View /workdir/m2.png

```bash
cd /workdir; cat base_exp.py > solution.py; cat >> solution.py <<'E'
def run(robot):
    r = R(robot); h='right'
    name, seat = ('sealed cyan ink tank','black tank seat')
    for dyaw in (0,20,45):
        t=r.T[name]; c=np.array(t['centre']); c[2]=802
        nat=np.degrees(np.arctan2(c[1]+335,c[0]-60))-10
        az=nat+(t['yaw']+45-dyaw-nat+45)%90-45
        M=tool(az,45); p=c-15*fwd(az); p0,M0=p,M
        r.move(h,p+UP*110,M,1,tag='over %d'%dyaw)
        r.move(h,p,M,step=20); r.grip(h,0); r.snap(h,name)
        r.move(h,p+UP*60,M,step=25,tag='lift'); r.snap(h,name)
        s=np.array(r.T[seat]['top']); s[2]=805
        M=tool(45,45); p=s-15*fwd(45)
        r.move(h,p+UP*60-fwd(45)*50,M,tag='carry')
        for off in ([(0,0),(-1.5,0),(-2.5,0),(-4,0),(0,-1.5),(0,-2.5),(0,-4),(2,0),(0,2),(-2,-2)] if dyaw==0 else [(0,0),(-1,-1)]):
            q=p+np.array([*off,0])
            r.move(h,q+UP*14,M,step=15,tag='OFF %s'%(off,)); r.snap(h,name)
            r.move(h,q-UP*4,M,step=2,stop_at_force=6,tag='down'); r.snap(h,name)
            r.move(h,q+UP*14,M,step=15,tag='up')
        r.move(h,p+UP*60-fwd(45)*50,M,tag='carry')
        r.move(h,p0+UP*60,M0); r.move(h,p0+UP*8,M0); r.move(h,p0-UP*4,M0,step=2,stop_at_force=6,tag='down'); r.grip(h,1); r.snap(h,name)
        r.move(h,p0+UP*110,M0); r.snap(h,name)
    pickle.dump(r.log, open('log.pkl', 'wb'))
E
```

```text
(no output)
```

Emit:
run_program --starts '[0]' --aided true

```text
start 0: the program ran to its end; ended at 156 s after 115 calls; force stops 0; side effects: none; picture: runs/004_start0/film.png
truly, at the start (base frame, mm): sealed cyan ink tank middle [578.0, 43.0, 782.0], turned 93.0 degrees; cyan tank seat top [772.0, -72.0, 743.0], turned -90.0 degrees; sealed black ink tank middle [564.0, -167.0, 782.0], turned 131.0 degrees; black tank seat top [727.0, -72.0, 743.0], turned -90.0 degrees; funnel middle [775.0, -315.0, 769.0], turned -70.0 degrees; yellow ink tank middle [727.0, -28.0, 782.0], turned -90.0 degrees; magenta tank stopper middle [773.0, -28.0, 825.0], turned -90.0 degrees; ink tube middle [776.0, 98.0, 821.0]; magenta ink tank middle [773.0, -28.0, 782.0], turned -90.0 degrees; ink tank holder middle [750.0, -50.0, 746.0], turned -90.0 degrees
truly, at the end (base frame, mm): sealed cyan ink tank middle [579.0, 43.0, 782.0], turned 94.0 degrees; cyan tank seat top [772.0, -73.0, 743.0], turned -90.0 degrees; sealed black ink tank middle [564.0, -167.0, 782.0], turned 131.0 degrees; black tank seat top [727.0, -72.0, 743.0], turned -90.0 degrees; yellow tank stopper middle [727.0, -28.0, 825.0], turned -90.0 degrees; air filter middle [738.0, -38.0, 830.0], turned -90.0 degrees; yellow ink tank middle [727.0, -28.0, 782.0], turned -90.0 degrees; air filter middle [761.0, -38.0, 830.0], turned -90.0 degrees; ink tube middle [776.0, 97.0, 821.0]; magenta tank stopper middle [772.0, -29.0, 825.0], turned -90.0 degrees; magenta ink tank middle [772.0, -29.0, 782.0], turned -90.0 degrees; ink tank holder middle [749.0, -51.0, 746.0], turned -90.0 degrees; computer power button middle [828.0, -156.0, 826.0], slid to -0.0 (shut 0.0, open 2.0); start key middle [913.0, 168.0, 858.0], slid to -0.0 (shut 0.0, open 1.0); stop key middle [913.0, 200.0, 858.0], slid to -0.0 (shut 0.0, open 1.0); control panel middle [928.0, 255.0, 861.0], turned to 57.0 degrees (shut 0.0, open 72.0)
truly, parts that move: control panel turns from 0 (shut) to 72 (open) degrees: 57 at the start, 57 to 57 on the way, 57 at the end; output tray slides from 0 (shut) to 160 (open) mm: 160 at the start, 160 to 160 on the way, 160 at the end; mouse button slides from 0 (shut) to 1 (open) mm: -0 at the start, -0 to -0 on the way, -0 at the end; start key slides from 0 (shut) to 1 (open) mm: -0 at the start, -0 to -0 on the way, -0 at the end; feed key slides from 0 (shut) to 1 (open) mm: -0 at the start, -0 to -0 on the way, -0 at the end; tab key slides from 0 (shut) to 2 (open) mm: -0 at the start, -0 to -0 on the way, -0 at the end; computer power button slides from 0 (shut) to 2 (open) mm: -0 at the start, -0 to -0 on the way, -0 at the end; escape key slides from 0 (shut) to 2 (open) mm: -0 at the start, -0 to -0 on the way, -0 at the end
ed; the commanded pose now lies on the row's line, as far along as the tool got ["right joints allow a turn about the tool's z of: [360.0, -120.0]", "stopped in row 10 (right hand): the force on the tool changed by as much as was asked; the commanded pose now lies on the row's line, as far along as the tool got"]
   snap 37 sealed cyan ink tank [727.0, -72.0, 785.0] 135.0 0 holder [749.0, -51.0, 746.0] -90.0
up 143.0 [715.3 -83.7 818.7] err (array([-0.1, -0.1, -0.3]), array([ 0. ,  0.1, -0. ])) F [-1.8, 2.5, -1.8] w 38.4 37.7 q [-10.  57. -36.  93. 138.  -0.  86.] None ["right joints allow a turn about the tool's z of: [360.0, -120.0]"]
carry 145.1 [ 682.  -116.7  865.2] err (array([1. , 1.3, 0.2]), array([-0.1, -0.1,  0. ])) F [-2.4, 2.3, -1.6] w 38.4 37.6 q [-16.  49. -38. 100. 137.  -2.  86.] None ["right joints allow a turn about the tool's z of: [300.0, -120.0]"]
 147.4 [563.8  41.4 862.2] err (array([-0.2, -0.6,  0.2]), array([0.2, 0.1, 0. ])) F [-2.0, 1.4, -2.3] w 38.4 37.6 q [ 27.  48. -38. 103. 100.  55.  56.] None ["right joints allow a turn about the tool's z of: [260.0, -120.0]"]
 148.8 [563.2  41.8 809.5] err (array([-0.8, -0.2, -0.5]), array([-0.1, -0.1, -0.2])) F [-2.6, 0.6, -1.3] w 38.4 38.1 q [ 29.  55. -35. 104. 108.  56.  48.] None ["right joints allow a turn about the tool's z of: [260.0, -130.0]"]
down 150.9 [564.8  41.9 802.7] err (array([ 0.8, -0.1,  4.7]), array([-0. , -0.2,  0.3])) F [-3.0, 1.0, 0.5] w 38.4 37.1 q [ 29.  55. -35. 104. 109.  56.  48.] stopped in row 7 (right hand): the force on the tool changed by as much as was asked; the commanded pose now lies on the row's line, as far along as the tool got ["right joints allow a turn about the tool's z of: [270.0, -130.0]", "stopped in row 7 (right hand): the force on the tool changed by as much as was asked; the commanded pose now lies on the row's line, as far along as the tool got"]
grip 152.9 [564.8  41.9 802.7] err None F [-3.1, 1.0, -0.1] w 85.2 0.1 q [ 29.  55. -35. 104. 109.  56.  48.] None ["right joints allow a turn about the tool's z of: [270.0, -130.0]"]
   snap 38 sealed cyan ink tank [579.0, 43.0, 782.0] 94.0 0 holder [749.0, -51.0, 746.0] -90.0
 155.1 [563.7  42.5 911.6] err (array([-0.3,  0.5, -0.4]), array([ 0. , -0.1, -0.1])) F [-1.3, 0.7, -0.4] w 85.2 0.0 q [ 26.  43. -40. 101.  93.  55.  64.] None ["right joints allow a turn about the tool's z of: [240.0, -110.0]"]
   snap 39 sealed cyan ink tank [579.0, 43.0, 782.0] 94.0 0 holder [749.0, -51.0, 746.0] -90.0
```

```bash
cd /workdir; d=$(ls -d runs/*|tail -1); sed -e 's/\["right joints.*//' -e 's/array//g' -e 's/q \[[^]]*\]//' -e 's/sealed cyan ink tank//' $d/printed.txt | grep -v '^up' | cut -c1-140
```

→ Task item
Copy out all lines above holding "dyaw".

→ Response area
    for dyaw in (0,20,45):
        az=nat+(t['yaw']+45-dyaw-nat+45)%90-45
        r.move(h,p+UP*110,M,1,tag='over %d'%dyaw)
        for off in ([(0,0),(-1.5,0),(-2.5,0),(-4,0),(0,-1.5),(0,-2.5),(0,-4),(2,0),(0,2),(-2,-2)] if dyaw==0 else [(0,0),(-1,-1)]):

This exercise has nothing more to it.